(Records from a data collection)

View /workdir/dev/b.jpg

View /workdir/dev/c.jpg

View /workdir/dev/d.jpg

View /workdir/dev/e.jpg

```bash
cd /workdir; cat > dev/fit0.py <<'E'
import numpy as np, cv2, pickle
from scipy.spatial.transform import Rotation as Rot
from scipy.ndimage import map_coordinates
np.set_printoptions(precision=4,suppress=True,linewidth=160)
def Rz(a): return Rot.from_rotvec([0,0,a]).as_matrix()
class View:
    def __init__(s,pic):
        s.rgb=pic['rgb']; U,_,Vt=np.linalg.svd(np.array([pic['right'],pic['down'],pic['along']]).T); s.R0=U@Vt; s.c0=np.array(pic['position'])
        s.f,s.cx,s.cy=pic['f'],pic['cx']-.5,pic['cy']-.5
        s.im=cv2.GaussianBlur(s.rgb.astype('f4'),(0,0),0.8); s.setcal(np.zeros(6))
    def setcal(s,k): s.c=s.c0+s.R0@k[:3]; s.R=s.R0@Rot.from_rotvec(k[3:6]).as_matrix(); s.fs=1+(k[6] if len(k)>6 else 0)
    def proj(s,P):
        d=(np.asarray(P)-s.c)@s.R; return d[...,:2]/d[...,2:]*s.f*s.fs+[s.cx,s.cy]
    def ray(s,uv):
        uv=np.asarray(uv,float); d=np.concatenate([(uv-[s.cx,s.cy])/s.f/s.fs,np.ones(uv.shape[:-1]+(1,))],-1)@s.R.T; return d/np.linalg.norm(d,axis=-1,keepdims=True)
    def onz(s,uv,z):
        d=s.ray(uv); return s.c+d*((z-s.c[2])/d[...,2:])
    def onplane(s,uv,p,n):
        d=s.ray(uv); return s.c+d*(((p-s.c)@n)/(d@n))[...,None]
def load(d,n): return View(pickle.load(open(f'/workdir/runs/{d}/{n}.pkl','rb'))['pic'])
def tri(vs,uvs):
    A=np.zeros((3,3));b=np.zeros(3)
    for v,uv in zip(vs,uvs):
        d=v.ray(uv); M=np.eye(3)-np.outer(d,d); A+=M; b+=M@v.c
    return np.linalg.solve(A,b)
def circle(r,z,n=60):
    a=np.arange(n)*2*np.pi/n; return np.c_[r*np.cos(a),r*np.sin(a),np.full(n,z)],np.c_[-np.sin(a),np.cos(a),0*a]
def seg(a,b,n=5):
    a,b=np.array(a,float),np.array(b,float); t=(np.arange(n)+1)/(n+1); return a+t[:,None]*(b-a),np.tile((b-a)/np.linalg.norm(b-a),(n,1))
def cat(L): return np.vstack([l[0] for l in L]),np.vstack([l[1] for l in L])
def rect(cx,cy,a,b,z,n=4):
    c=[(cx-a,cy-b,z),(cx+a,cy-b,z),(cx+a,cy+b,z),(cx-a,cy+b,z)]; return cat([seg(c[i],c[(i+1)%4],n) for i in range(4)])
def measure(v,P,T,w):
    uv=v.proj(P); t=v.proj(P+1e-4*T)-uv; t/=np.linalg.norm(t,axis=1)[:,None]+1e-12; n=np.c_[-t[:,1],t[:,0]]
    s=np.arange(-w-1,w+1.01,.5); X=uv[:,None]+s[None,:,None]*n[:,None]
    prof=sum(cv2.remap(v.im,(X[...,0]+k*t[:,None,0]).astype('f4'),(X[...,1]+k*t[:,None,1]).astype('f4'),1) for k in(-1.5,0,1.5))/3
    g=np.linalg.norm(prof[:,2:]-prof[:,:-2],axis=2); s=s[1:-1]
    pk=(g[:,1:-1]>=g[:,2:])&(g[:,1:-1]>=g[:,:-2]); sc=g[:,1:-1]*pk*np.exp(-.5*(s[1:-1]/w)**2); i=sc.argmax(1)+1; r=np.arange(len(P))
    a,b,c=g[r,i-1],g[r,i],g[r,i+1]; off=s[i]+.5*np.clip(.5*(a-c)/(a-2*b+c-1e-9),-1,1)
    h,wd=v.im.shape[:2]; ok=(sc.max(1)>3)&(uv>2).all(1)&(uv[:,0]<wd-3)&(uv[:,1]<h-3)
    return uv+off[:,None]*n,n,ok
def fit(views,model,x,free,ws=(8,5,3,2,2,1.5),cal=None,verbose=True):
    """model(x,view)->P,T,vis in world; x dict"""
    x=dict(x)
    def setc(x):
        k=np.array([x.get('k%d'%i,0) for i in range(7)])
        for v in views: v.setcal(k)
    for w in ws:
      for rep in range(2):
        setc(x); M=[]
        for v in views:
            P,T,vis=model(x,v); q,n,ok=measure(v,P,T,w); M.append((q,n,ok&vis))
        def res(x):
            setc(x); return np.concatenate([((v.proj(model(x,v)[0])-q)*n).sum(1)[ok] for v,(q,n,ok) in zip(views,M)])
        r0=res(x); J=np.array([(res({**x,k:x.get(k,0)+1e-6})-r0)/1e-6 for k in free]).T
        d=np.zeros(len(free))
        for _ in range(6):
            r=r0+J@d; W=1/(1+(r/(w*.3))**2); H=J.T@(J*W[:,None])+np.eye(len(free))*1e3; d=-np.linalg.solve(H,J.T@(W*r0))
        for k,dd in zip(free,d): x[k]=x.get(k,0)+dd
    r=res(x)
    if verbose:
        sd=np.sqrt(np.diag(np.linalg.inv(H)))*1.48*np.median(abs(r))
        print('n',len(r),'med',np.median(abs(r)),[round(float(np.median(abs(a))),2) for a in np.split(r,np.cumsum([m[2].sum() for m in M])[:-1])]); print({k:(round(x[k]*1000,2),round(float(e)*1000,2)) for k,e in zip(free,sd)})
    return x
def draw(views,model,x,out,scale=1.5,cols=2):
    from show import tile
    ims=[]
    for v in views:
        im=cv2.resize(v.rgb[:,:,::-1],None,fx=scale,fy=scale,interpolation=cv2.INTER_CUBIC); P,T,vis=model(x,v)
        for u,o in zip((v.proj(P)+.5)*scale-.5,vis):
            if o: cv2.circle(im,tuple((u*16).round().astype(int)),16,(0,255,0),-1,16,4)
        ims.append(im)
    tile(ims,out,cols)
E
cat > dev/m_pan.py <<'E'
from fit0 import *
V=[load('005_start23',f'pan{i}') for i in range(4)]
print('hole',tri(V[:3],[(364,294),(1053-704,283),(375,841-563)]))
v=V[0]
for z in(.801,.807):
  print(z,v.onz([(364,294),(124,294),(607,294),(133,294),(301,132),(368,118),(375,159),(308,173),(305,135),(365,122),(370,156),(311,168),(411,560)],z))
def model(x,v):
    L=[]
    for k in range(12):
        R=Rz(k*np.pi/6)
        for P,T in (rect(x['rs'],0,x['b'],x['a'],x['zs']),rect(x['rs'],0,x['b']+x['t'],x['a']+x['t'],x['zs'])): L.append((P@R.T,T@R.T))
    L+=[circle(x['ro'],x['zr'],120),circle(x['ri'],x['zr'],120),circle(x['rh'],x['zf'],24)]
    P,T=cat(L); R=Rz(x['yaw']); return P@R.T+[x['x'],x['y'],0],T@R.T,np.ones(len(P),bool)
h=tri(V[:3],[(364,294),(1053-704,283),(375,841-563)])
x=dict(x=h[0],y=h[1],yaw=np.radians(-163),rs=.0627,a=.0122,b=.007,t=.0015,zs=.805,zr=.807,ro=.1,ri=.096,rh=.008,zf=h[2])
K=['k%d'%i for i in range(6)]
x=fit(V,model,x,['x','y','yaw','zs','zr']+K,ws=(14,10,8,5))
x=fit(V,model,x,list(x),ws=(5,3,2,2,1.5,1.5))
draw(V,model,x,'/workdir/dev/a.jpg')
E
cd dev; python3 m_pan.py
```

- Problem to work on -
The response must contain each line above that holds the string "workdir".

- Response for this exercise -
View /workdir/dev/b.jpg
View /workdir/dev/c.jpg
View /workdir/dev/d.jpg
View /workdir/dev/e.jpg
cd /workdir; cat > dev/fit0.py <<'E'
def load(d,n): return View(pickle.load(open(f'/workdir/runs/{d}/{n}.pkl','rb'))['pic'])
draw(V,model,x,'/workdir/dev/a.jpg')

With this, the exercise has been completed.